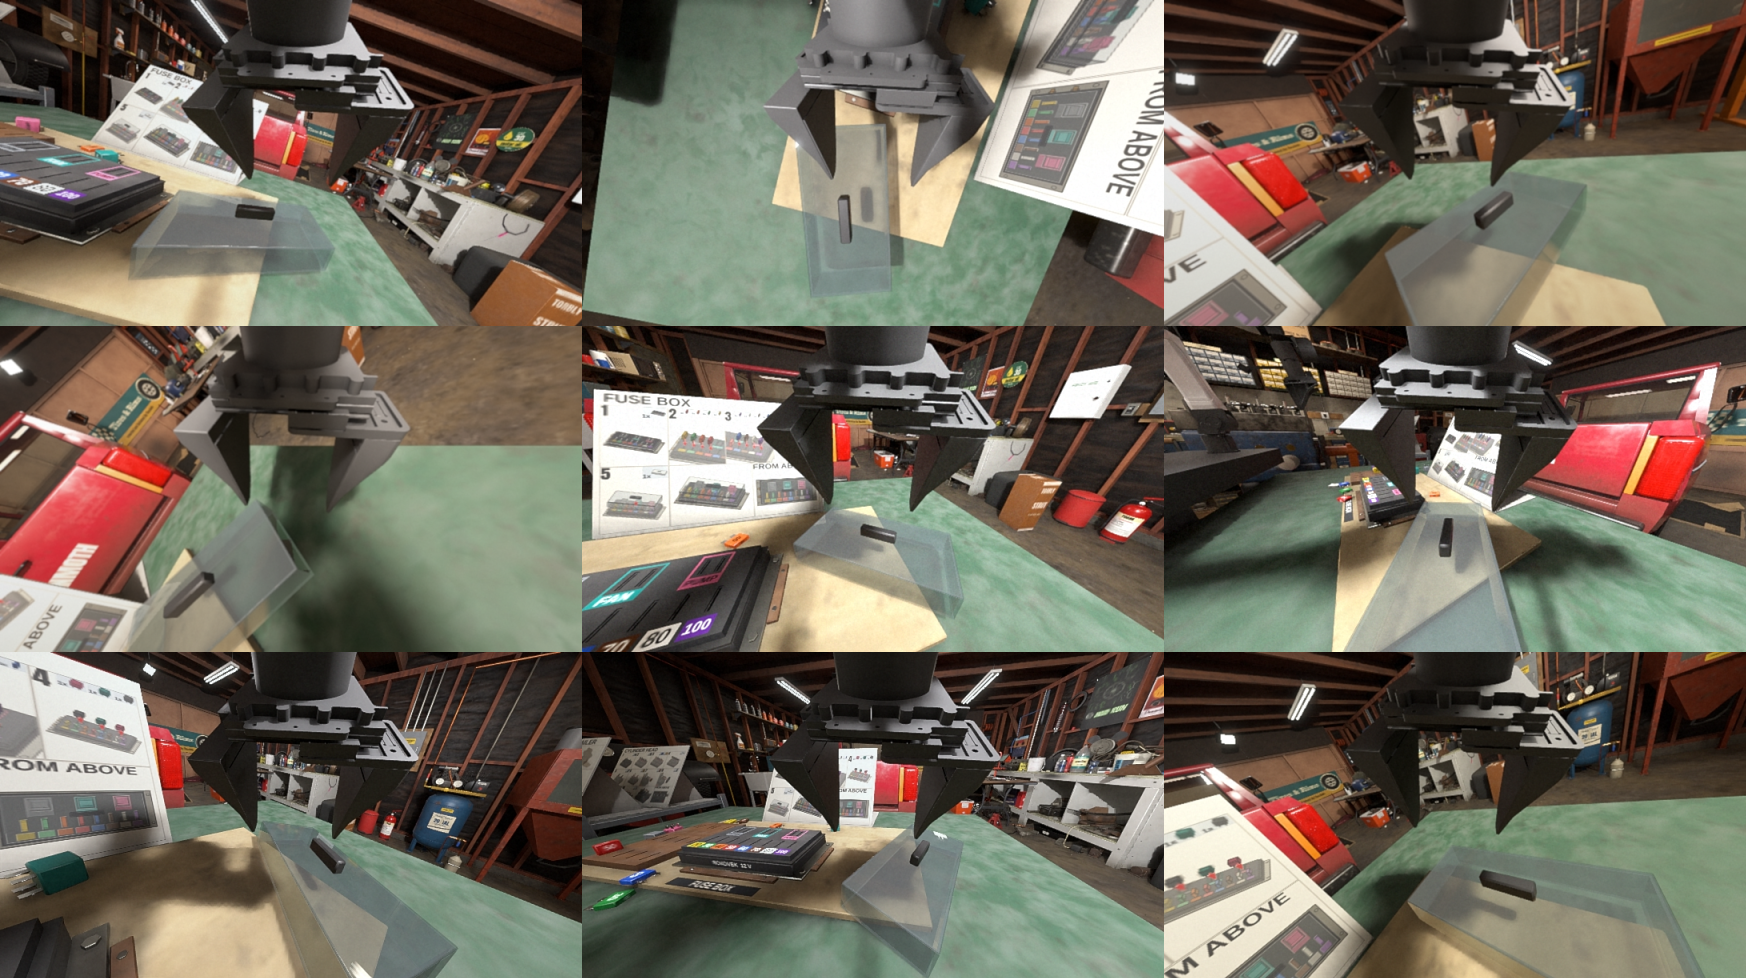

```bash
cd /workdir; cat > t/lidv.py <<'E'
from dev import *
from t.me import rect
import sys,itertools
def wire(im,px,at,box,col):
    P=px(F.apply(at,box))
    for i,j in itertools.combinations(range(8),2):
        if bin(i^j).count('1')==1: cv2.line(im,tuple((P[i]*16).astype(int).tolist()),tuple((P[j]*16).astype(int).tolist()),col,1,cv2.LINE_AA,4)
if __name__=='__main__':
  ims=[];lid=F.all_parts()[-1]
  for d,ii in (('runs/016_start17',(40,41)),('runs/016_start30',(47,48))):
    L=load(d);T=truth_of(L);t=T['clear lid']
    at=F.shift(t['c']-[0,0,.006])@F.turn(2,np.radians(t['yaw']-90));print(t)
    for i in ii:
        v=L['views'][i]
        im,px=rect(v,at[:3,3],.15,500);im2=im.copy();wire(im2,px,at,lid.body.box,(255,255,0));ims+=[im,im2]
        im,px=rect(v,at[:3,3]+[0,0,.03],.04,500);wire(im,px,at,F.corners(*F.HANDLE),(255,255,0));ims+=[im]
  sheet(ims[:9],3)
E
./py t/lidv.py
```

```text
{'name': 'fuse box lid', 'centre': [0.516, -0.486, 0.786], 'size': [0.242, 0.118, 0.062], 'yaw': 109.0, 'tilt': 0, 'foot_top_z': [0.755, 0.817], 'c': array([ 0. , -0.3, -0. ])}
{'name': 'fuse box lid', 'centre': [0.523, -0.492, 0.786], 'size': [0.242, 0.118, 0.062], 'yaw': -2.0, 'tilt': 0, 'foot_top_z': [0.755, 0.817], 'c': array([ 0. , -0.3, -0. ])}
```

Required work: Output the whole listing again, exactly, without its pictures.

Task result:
```bash
cd /workdir; cat > t/lidv.py <<'E'
from dev import *
from t.me import rect
import sys,itertools
def wire(im,px,at,box,col):
    P=px(F.apply(at,box))
    for i,j in itertools.combinations(range(8),2):
        if bin(i^j).count('1')==1: cv2.line(im,tuple((P[i]*16).astype(int).tolist()),tuple((P[j]*16).astype(int).tolist()),col,1,cv2.LINE_AA,4)
if __name__=='__main__':
  ims=[];lid=F.all_parts()[-1]
  for d,ii in (('runs/016_start17',(40,41)),('runs/016_start30',(47,48))):
    L=load(d);T=truth_of(L);t=T['clear lid']
    at=F.shift(t['c']-[0,0,.006])@F.turn(2,np.radians(t['yaw']-90));print(t)
    for i in ii:
        v=L['views'][i]
        im,px=rect(v,at[:3,3],.15,500);im2=im.copy();wire(im2,px,at,lid.body.box,(255,255,0));ims+=[im,im2]
        im,px=rect(v,at[:3,3]+[0,0,.03],.04,500);wire(im,px,at,F.corners(*F.HANDLE),(255,255,0));ims+=[im]
  sheet(ims[:9],3)
E
./py t/lidv.py
```

```text
{'name': 'fuse box lid', 'centre': [0.516, -0.486, 0.786], 'size': [0.242, 0.118, 0.062], 'yaw': 109.0, 'tilt': 0, 'foot_top_z': [0.755, 0.817], 'c': array([ 0. , -0.3, -0. ])}
{'name': 'fuse box lid', 'centre': [0.523, -0.492, 0.786], 'size': [0.242, 0.118, 0.062], 'yaw': -2.0, 'tilt': 0, 'foot_top_z': [0.755, 0.817], 'c': array([ 0. , -0.3, -0. ])}
```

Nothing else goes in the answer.